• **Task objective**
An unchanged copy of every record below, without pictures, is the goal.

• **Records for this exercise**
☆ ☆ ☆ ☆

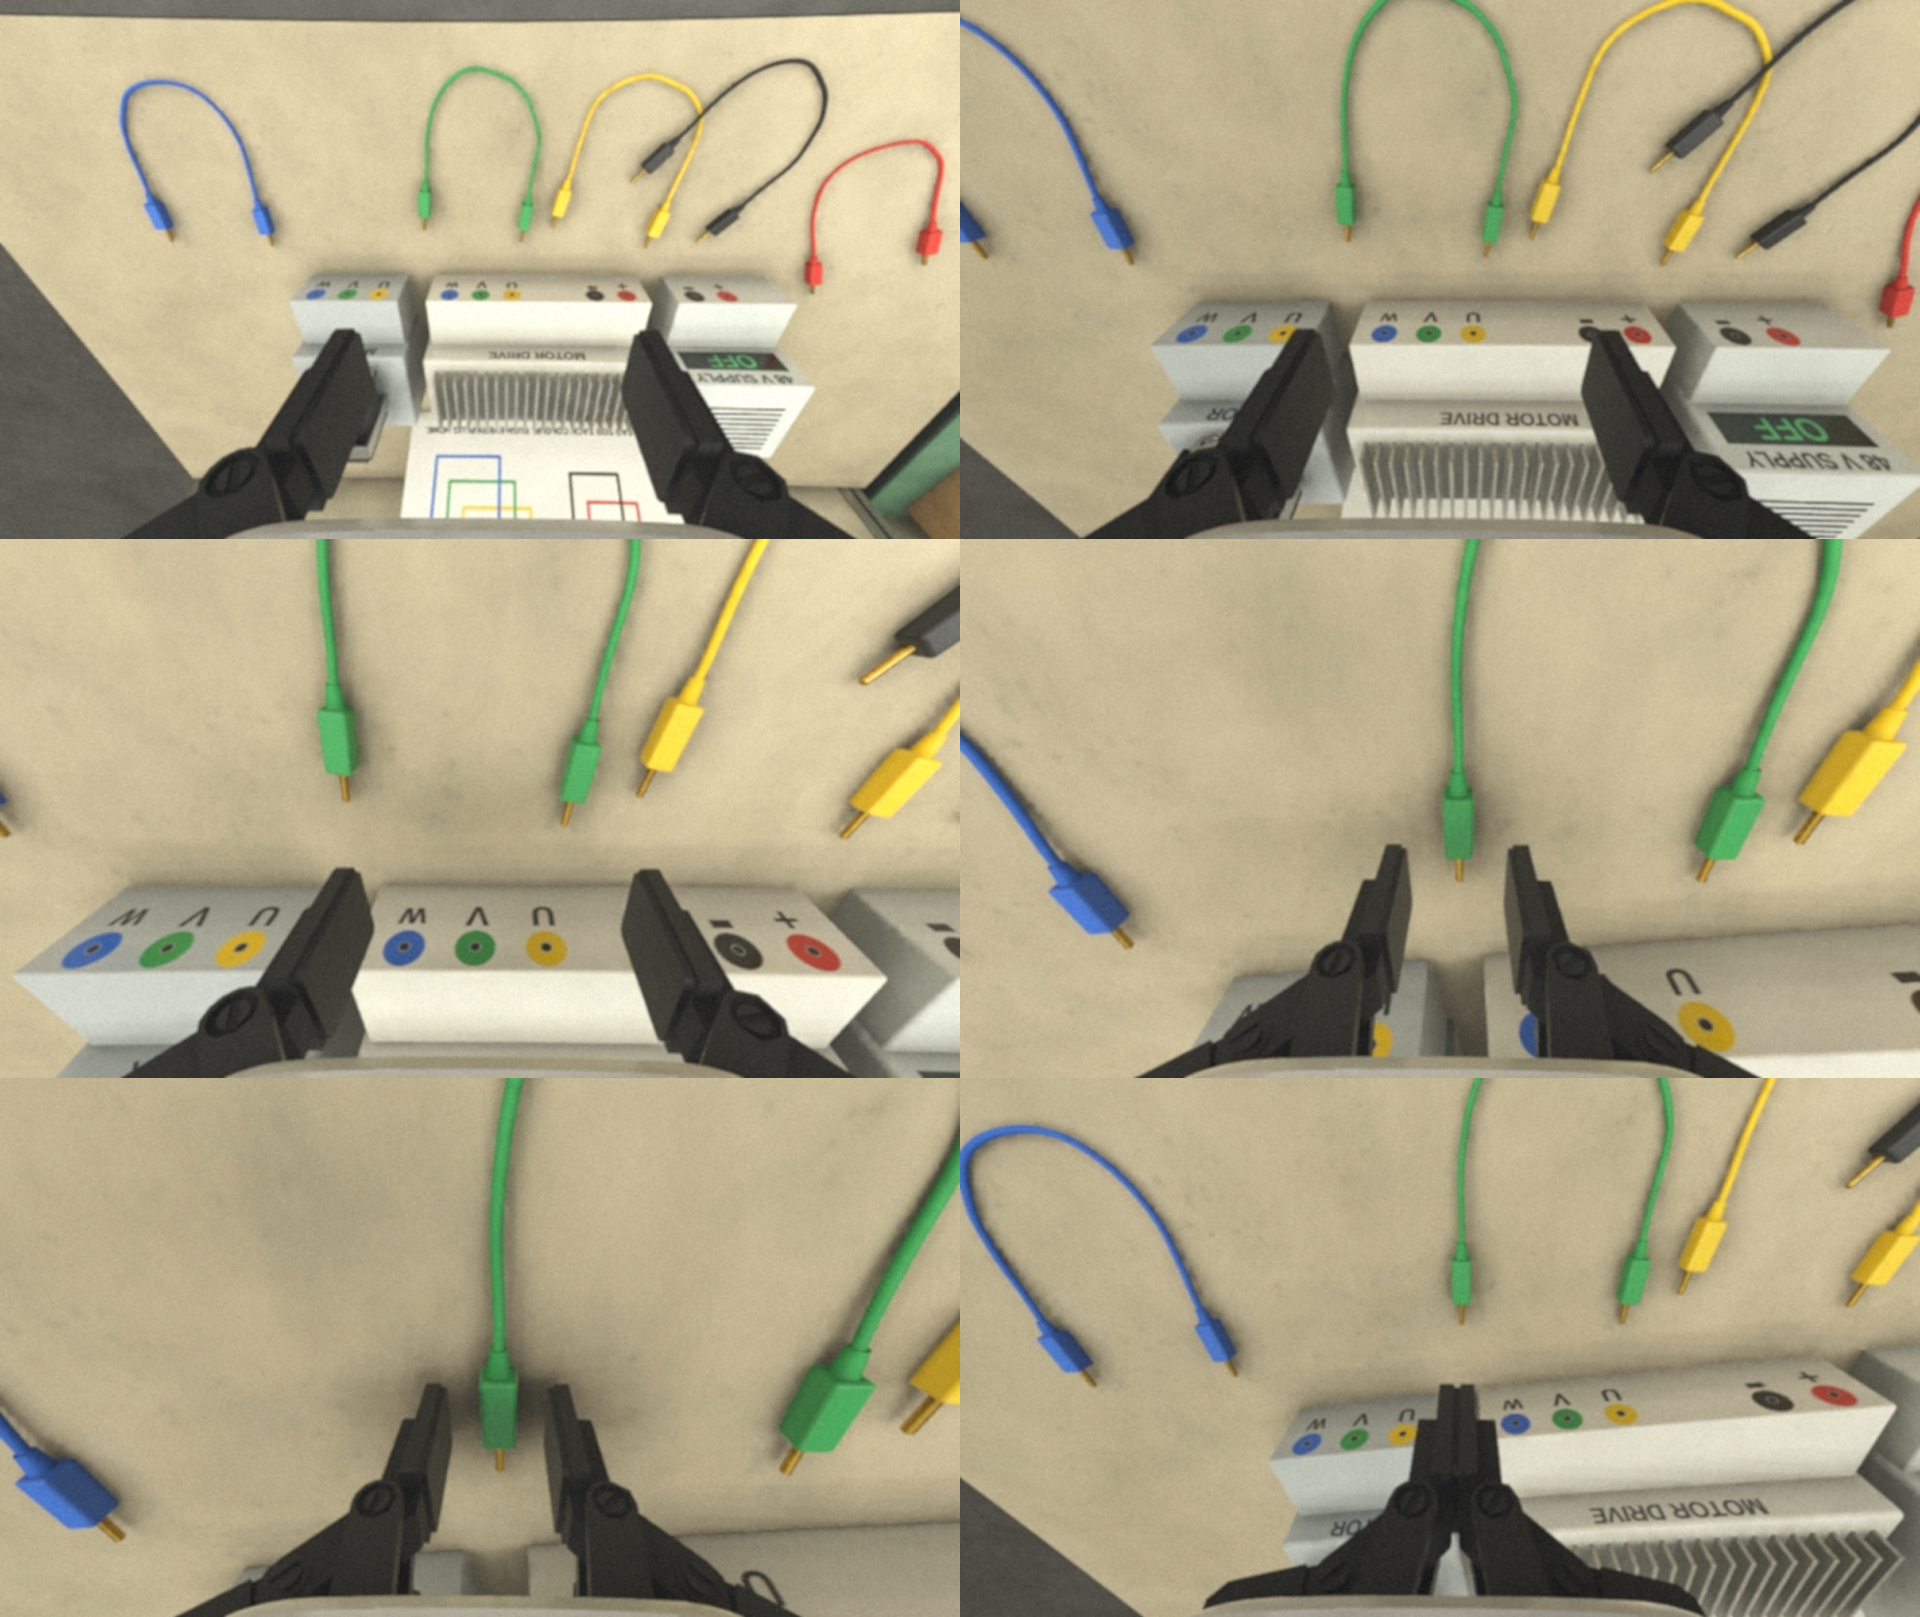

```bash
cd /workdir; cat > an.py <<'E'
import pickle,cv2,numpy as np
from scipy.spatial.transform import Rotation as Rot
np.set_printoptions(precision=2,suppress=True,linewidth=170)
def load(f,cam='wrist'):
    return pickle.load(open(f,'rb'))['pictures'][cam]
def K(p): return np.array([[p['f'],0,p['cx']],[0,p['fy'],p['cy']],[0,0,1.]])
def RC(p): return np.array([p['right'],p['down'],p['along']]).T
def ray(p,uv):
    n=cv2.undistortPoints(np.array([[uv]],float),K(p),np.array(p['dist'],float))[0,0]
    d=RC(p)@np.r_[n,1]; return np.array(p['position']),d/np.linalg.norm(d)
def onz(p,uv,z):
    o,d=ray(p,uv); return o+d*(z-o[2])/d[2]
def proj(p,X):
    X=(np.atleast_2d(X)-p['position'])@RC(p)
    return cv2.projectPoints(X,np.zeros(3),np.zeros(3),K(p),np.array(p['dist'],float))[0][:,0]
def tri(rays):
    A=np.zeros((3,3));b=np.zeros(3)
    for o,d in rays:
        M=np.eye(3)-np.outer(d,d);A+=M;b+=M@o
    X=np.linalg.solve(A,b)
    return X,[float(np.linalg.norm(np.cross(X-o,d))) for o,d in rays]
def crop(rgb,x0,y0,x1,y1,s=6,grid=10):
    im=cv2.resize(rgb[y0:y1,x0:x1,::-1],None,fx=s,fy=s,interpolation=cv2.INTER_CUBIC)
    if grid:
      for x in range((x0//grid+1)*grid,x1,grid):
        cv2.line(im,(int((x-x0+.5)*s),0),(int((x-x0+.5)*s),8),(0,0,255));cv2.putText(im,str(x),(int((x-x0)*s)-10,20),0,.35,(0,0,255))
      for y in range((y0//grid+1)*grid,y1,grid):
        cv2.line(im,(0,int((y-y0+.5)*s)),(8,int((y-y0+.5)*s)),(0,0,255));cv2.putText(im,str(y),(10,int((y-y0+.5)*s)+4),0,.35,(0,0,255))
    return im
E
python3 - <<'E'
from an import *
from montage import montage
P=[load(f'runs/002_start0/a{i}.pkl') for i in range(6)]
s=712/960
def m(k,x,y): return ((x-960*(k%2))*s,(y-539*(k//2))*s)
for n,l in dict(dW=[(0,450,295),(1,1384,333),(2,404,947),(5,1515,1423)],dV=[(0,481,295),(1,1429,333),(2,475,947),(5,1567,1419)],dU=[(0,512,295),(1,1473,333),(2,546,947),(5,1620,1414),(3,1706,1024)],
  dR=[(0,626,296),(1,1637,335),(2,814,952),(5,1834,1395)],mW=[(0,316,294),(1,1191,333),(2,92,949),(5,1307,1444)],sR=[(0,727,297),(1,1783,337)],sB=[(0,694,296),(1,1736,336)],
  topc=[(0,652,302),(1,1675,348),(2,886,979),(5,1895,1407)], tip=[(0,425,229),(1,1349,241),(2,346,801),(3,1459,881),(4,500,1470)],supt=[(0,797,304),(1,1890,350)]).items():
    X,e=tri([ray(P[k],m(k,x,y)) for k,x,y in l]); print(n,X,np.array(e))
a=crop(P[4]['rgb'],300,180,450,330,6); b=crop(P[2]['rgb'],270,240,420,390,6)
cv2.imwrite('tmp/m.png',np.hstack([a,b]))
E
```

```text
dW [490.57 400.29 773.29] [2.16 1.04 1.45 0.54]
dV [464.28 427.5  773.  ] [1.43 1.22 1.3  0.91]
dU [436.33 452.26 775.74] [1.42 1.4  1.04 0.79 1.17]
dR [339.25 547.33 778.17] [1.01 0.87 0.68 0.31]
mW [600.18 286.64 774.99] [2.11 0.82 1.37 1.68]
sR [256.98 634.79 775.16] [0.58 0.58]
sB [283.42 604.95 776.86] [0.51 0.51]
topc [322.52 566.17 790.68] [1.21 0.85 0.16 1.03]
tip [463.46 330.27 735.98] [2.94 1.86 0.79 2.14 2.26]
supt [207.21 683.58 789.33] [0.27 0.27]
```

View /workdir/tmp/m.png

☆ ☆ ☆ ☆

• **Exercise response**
```bash
cd /workdir; cat > an.py <<'E'
import pickle,cv2,numpy as np
from scipy.spatial.transform import Rotation as Rot
np.set_printoptions(precision=2,suppress=True,linewidth=170)
def load(f,cam='wrist'):
    return pickle.load(open(f,'rb'))['pictures'][cam]
def K(p): return np.array([[p['f'],0,p['cx']],[0,p['fy'],p['cy']],[0,0,1.]])
def RC(p): return np.array([p['right'],p['down'],p['along']]).T
def ray(p,uv):
    n=cv2.undistortPoints(np.array([[uv]],float),K(p),np.array(p['dist'],float))[0,0]
    d=RC(p)@np.r_[n,1]; return np.array(p['position']),d/np.linalg.norm(d)
def onz(p,uv,z):
    o,d=ray(p,uv); return o+d*(z-o[2])/d[2]
def proj(p,X):
    X=(np.atleast_2d(X)-p['position'])@RC(p)
    return cv2.projectPoints(X,np.zeros(3),np.zeros(3),K(p),np.array(p['dist'],float))[0][:,0]
def tri(rays):
    A=np.zeros((3,3));b=np.zeros(3)
    for o,d in rays:
        M=np.eye(3)-np.outer(d,d);A+=M;b+=M@o
    X=np.linalg.solve(A,b)
    return X,[float(np.linalg.norm(np.cross(X-o,d))) for o,d in rays]
def crop(rgb,x0,y0,x1,y1,s=6,grid=10):
    im=cv2.resize(rgb[y0:y1,x0:x1,::-1],None,fx=s,fy=s,interpolation=cv2.INTER_CUBIC)
    if grid:
      for x in range((x0//grid+1)*grid,x1,grid):
        cv2.line(im,(int((x-x0+.5)*s),0),(int((x-x0+.5)*s),8),(0,0,255));cv2.putText(im,str(x),(int((x-x0)*s)-10,20),0,.35,(0,0,255))
      for y in range((y0//grid+1)*grid,y1,grid):
        cv2.line(im,(0,int((y-y0+.5)*s)),(8,int((y-y0+.5)*s)),(0,0,255));cv2.putText(im,str(y),(10,int((y-y0+.5)*s)+4),0,.35,(0,0,255))
    return im
E
python3 - <<'E'
from an import *
from montage import montage
P=[load(f'runs/002_start0/a{i}.pkl') for i in range(6)]
s=712/960
def m(k,x,y): return ((x-960*(k%2))*s,(y-539*(k//2))*s)
for n,l in dict(dW=[(0,450,295),(1,1384,333),(2,404,947),(5,1515,1423)],dV=[(0,481,295),(1,1429,333),(2,475,947),(5,1567,1419)],dU=[(0,512,295),(1,1473,333),(2,546,947),(5,1620,1414),(3,1706,1024)],
  dR=[(0,626,296),(1,1637,335),(2,814,952),(5,1834,1395)],mW=[(0,316,294),(1,1191,333),(2,92,949),(5,1307,1444)],sR=[(0,727,297),(1,1783,337)],sB=[(0,694,296),(1,1736,336)],
  topc=[(0,652,302),(1,1675,348),(2,886,979),(5,1895,1407)], tip=[(0,425,229),(1,1349,241),(2,346,801),(3,1459,881),(4,500,1470)],supt=[(0,797,304),(1,1890,350)]).items():
    X,e=tri([ray(P[k],m(k,x,y)) for k,x,y in l]); print(n,X,np.array(e))
a=crop(P[4]['rgb'],300,180,450,330,6); b=crop(P[2]['rgb'],270,240,420,390,6)
cv2.imwrite('tmp/m.png',np.hstack([a,b]))
E
```

```text
dW [490.57 400.29 773.29] [2.16 1.04 1.45 0.54]
dV [464.28 427.5  773.  ] [1.43 1.22 1.3  0.91]
dU [436.33 452.26 775.74] [1.42 1.4  1.04 0.79 1.17]
dR [339.25 547.33 778.17] [1.01 0.87 0.68 0.31]
mW [600.18 286.64 774.99] [2.11 0.82 1.37 1.68]
sR [256.98 634.79 775.16] [0.58 0.58]
sB [283.42 604.95 776.86] [0.51 0.51]
topc [322.52 566.17 790.68] [1.21 0.85 0.16 1.03]
tip [463.46 330.27 735.98] [2.94 1.86 0.79 2.14 2.26]
supt [207.21 683.58 789.33] [0.27 0.27]
```

View /workdir/tmp/m.png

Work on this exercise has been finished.